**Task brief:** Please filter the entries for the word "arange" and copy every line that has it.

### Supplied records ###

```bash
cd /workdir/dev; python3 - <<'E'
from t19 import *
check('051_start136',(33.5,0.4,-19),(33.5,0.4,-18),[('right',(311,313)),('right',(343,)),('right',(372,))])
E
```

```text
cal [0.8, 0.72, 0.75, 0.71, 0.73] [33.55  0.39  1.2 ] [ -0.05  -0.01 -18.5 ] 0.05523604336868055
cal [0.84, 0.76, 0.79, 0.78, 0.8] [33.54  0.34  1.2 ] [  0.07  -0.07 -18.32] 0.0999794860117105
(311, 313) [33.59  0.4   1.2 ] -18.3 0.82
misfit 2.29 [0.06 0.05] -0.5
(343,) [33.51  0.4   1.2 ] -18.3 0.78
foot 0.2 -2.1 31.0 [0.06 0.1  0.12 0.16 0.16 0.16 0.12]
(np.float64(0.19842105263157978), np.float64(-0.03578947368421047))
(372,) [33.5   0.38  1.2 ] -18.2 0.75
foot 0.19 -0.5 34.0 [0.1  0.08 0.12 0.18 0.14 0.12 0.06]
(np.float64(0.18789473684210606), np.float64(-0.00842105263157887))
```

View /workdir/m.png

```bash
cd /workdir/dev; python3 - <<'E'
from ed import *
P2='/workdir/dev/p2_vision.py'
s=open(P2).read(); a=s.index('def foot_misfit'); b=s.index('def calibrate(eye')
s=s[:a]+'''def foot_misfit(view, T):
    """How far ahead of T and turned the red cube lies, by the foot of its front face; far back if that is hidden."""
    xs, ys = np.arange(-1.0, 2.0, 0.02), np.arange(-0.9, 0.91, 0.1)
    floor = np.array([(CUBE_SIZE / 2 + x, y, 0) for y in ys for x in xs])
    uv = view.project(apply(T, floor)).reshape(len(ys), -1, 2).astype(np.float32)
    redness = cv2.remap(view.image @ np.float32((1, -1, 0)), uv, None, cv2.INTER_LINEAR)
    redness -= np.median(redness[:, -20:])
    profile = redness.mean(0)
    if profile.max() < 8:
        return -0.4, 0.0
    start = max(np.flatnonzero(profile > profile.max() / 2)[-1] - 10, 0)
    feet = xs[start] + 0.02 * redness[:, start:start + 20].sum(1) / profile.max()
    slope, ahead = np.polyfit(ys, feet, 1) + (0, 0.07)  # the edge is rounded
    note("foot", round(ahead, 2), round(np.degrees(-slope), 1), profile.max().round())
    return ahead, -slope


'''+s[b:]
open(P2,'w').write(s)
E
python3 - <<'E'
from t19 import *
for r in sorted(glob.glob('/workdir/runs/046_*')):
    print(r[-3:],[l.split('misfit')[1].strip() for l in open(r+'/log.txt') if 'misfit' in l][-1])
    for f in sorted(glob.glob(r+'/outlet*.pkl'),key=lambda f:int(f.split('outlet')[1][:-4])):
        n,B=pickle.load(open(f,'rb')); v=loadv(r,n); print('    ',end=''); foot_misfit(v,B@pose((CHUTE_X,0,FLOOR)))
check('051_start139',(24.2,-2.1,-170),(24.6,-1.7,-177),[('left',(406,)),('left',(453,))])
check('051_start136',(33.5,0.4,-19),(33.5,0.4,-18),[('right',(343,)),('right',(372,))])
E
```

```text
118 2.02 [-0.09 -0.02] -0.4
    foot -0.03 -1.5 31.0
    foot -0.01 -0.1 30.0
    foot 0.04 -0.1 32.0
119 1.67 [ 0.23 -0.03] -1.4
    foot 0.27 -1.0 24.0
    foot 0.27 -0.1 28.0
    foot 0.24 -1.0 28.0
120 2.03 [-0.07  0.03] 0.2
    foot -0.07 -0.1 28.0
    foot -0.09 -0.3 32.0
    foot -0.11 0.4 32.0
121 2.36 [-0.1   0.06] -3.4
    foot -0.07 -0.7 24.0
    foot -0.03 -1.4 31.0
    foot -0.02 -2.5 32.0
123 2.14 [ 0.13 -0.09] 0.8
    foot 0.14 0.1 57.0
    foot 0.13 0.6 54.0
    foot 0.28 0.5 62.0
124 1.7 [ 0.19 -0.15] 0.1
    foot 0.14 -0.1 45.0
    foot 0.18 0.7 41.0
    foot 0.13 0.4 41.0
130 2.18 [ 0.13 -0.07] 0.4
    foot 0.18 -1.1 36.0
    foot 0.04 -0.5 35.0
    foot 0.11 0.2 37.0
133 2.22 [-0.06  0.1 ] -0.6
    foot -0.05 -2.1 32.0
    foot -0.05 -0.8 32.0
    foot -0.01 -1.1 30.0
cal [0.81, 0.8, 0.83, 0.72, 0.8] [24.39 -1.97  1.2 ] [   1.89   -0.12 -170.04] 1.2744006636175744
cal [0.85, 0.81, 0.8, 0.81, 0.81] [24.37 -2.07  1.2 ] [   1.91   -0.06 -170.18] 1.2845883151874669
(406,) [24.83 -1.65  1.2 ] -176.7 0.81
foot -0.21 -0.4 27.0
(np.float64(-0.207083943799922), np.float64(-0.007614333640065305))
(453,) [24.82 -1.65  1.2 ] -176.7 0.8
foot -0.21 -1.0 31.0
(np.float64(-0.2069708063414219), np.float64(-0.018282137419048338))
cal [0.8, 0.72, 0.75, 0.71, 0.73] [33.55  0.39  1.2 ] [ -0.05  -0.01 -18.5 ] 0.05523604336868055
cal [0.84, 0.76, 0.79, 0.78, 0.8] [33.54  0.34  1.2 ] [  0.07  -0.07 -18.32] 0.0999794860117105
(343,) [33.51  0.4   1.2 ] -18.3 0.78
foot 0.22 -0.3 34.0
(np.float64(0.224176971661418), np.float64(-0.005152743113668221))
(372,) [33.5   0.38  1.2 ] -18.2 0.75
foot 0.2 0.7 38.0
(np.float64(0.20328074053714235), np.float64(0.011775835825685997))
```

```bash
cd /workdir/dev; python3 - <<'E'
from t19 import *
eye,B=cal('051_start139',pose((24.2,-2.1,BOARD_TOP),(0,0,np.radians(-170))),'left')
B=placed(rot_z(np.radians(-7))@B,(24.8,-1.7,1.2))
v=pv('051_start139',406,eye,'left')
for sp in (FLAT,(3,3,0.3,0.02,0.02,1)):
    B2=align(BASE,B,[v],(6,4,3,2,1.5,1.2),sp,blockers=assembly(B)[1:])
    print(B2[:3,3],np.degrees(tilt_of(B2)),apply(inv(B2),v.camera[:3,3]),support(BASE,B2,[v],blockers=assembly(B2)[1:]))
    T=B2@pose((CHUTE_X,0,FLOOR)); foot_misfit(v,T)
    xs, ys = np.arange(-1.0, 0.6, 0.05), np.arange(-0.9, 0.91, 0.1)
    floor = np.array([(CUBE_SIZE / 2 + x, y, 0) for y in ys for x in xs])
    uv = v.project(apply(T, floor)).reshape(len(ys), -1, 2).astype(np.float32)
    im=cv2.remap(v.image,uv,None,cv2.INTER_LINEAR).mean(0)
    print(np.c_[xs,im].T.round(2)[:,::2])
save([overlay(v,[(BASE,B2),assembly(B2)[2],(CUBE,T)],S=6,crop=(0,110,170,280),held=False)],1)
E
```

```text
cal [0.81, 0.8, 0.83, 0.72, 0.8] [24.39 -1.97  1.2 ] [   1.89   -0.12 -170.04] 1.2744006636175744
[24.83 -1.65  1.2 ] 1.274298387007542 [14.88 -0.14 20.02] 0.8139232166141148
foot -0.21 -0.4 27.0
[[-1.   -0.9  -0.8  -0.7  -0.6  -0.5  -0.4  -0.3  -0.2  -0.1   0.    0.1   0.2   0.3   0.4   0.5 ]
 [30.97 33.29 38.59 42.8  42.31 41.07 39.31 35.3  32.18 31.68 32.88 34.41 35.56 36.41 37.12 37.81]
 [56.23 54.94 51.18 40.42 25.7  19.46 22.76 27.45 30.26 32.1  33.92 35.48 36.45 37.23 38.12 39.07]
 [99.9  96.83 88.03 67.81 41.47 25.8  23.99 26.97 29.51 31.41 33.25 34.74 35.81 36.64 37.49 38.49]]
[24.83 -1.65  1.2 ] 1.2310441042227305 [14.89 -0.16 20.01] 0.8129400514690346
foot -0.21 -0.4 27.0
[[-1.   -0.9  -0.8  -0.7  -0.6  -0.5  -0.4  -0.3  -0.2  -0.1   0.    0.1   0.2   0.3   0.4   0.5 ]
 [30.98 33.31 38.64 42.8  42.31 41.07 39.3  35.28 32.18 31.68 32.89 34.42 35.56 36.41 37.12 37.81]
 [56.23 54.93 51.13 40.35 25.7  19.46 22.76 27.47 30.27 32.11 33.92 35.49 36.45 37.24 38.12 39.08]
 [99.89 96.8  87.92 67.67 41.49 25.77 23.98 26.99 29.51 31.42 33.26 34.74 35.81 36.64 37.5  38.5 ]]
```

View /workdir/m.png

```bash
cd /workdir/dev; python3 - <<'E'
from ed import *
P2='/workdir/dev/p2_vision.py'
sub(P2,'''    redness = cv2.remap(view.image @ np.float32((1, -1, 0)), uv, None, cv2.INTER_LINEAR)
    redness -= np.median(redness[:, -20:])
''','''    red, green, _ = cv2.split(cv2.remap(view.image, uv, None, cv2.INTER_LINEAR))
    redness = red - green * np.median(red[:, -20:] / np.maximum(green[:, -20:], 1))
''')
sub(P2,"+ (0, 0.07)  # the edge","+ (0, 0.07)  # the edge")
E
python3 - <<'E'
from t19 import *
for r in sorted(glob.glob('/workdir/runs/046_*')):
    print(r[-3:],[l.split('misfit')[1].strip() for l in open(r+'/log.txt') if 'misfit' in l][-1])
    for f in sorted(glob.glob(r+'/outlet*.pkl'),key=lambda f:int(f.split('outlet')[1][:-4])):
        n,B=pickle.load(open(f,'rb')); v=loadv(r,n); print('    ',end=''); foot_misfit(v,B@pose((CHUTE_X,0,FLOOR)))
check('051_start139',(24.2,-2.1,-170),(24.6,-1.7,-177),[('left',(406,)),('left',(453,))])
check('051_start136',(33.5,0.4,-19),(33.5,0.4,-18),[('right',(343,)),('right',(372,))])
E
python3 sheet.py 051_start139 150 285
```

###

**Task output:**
    xs, ys = np.arange(-1.0, 2.0, 0.02), np.arange(-0.9, 0.91, 0.1)
    xs, ys = np.arange(-1.0, 0.6, 0.05), np.arange(-0.9, 0.91, 0.1)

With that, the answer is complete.